Venise / Italie / Europe

Ce luth en ivoire est l’un des très rares luths de la Renaissance à être parvenus jusqu’à nous. La vie et l’œuvre du luthier Jacob Hes sont peu documentées. Originaire d’Allemagne, celui-ci s’établit à Venise, où il n’exerça que peu de temps avant de décéder en 1587.

C’est au terme d’une longue traversée des pays arabes que, vers le IXe siècle, le luth franchit la Méditerranée pour conquérir l’Europe, et tout particulièrement l’Italie. Il conserve néanmoins de son ancêtre le ‘ud les arabesques de la rosace et surtout le nom (« luth » vient de l’arabe al ud, signifiant « le bois »).

Le luth suscite un véritable engouement aux XVIe et XVIIe siècles et devient l’instrument de prédilection des fêtes aristocratiques.
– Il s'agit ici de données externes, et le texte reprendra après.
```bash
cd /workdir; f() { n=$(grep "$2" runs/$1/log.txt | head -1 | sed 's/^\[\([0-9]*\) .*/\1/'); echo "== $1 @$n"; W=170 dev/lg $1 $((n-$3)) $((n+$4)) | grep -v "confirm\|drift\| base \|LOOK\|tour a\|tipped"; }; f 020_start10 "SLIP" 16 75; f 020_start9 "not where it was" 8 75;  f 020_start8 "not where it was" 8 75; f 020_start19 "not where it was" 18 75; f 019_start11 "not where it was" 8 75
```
Tandis qu’il s’intègre aux ensembles instrumentaux pour accompagner les chanteurs (broken consort), un abondant répertoire pour le jeu soliste se développe (préludes, fantaisies, toccatas, danses), tant en Italie (Francesco Canova da Milano dit il Divino, Melchiore De Barberiis) qu’en Allemagne (Hans Judenkünig, Sebastian Ochsenkun) et en Angleterre (John Dowland, avec des œuvres célèbres comme Flow my tears ou encore Lachrimae antiquae).

La facture du luth connait son apogée à Venise à la fin du XVIe siècle et au début du XVIIe siècle. Venus de Füssen (Tyrol), berceau de la lutherie européenne, de nombreux luthiers allemands émigrent en Italie du Nord pour répondre à la très forte demande d'instruments de musique. À Venise, Jacob Hes, Christoph Koch et l'atelier Sellas témoignent de cette implantation germanique.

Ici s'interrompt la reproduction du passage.